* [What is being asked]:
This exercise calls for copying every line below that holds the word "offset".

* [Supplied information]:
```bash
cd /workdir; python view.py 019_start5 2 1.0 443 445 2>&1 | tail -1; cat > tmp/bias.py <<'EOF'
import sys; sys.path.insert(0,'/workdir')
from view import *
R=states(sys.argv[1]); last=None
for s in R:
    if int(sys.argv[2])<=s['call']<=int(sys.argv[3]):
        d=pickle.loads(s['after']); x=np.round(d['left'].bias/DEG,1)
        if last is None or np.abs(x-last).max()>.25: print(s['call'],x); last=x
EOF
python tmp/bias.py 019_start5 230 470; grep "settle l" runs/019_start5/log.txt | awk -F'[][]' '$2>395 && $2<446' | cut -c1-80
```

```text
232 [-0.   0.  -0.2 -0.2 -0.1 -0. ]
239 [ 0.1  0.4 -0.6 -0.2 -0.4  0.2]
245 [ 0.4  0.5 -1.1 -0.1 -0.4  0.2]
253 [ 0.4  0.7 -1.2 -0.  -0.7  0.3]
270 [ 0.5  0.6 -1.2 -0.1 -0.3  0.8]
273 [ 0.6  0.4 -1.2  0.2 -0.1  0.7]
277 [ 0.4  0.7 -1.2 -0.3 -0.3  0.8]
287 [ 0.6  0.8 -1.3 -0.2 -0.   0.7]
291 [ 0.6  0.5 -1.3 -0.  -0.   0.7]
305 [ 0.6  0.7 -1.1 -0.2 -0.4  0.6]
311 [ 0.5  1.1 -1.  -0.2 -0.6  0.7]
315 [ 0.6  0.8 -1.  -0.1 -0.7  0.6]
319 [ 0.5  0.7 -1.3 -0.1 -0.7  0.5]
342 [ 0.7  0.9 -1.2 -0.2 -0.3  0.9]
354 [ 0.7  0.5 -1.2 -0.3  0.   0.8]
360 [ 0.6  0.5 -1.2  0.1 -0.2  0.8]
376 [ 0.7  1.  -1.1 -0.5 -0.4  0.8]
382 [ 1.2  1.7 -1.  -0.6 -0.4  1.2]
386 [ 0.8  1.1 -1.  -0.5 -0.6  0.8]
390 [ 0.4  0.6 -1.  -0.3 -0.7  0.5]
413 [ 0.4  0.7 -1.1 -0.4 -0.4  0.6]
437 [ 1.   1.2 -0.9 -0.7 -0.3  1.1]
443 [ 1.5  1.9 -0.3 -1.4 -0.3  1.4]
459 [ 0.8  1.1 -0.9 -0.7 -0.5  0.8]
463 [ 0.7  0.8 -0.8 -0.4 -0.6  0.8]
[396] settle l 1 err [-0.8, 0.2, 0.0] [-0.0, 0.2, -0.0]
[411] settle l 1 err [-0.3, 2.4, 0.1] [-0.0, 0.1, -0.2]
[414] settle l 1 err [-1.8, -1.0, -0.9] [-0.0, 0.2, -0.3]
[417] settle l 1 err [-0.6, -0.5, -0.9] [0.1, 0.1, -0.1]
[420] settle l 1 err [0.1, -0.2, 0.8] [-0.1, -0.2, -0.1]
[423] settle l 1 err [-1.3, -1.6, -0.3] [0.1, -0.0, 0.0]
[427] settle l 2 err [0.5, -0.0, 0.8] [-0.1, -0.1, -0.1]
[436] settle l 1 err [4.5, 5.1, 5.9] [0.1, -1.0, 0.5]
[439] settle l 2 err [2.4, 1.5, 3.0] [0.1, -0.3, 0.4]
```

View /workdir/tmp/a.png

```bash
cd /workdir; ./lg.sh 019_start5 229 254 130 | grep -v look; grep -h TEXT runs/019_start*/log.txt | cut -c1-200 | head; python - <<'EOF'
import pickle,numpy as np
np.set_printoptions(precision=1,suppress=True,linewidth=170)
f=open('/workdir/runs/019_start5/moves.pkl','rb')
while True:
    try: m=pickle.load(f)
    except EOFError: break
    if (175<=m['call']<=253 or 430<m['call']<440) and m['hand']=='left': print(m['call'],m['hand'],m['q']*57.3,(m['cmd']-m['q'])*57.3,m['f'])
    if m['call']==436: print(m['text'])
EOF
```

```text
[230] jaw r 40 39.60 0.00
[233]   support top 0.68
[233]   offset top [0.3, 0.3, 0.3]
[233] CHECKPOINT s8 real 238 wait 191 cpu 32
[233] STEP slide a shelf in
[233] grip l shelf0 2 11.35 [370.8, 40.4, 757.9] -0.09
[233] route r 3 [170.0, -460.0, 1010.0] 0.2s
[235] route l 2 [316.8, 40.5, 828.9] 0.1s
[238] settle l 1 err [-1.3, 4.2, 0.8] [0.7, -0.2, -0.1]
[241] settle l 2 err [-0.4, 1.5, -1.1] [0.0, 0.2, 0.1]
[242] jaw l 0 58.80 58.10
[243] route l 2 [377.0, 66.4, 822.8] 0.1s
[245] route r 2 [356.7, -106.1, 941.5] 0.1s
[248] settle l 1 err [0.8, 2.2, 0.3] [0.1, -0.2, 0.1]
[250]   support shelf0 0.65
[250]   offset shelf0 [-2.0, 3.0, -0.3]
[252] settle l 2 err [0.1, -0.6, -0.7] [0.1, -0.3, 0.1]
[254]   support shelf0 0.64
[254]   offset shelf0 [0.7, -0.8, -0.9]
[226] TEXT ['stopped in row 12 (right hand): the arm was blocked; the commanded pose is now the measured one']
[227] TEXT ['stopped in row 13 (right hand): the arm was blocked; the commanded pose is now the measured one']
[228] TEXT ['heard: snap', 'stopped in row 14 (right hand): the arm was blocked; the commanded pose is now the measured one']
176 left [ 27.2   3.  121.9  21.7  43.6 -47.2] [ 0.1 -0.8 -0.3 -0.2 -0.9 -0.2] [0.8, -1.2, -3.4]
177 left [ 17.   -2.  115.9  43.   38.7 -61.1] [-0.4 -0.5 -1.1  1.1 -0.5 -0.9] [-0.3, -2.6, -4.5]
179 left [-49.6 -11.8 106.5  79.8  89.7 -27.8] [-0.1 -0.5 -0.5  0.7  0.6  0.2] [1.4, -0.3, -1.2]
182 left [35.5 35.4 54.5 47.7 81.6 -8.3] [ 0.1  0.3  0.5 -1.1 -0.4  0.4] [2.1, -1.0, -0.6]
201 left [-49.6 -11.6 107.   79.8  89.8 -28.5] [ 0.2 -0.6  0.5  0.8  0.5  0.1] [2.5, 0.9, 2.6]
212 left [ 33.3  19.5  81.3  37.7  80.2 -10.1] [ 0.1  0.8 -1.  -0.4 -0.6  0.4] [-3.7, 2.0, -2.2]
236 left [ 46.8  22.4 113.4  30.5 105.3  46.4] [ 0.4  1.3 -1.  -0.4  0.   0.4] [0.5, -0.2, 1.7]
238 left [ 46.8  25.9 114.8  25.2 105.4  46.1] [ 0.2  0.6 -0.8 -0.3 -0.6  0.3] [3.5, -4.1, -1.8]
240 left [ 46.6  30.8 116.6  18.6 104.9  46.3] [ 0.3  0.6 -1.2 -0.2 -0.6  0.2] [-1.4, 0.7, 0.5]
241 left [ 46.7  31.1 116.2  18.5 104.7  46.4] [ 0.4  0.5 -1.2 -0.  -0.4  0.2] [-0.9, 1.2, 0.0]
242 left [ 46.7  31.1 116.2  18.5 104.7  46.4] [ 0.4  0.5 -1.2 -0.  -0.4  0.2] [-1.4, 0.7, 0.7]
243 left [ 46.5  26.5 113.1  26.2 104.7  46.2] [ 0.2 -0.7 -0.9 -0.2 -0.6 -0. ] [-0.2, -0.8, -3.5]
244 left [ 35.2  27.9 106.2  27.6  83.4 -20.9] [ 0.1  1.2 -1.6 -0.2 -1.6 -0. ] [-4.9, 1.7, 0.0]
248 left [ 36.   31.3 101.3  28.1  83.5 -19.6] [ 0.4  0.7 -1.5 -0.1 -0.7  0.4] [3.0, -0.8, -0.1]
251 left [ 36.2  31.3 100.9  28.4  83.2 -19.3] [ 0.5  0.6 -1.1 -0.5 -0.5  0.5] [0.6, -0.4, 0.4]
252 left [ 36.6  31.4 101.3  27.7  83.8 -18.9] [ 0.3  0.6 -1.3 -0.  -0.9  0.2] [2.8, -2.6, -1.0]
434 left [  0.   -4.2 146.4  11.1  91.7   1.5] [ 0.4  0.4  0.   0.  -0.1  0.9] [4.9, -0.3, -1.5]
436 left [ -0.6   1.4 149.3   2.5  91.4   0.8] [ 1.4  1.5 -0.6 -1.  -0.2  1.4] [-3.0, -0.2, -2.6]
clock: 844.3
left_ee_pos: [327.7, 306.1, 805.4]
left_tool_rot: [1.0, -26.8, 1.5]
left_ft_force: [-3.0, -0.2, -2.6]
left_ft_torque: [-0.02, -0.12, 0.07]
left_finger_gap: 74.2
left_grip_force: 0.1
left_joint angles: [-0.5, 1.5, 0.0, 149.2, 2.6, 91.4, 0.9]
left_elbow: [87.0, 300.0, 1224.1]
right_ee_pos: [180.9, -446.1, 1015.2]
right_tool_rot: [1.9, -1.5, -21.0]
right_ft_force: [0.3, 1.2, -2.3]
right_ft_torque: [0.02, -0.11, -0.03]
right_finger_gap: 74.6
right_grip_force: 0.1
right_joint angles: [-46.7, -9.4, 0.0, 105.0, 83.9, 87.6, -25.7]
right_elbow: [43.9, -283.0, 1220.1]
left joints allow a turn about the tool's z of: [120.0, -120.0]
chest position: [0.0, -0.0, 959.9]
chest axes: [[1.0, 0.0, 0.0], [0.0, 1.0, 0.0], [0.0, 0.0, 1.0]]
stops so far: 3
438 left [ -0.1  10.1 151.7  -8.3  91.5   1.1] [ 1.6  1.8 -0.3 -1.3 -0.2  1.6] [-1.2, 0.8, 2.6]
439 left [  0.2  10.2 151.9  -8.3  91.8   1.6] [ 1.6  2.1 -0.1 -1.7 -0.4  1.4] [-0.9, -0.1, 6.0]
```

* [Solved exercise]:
[233]   offset top [0.3, 0.3, 0.3]
[250]   offset shelf0 [-2.0, 3.0, -0.3]
[254]   offset shelf0 [0.7, -0.8, -0.9]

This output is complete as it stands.